Arch Ophthalmol. 1992;110(10):1392-1403. doi:10.1001/archopht.1992.01080220054021
Abstract

• The Collaborative Corneal Transplantation Studies (CCTS) were designed to evaluate the effect of donor-recipient histocompatibility matching and crossmatching on the survival of corneal transplants in high-risk patients. Corneas were allocated to the 419 patients in the double-masked Antigen Matching Study on the basis of serologically defined HLA-A, -B and HLA-DR antigen match. ABO blood group compatibility was determined but not used for recipient selection. The 37 patients in the Crossmatch Study were randomly assigned to receive a cornea from either a positively or negatively crossmatched donor. All patients received topical steroid therapy according to a standard protocol. Matching for HLA-A, -B and HLA-DR antigens had no effect on overall graft survival, the incidence of irreversible rejection, or the incidence of rejection episodes. At 3 years after surgery, the estimated proportion of eyes with graft failure was 41% for the ABO-incompatible group and 31% for the ABOcompatible group (relative risk, 1.43; 95% confidence interval, 1.00 to 2.06). The estimated proportion of eyes with failure from rejection by 3 years was 30% for the ABO-incompatible group and 16% for the ABO-compatible group (relative risk, 1.98; 95% confidence interval, 1.25 to 3.13). The positive group in the Crossmatch Study had fewer graft failures, rejection failures, and rejection episodes than the negative group; however, these differences were not statistically significant.
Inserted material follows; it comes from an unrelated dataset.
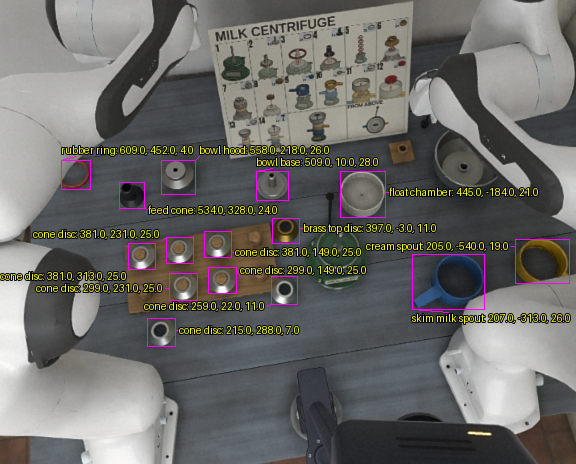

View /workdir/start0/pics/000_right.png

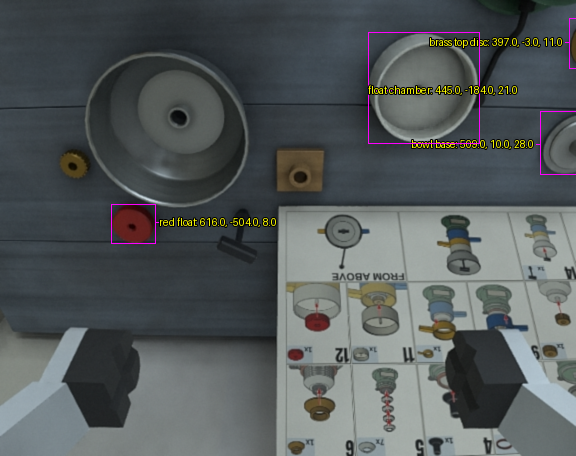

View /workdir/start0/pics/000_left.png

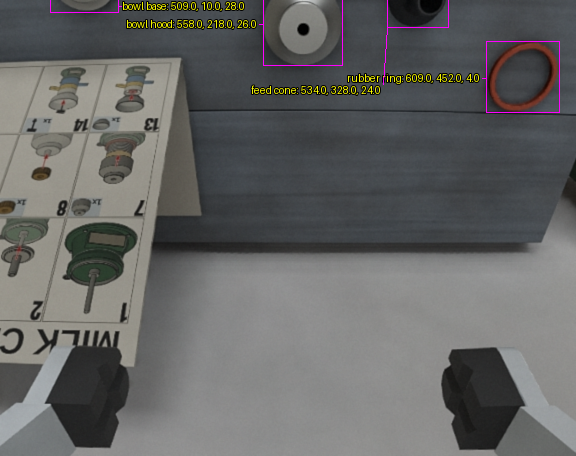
These studies demonstrate that, for high-risk patients who are immunosuppressed by topical steroid therapy and followed up according to the CCTS protocol: (1) neither HLA-A, -B nor HLA-DR antigen matching substantially reduces the likelihood of corneal graft failure; (2) a positive donor-recipient crossmatch does not dramatically increase the risk of corneal graft failure; and (3) ABO blood group matching, which can be achieved with relatively little effort and expense, may be effective in reducing the risk of graft failure.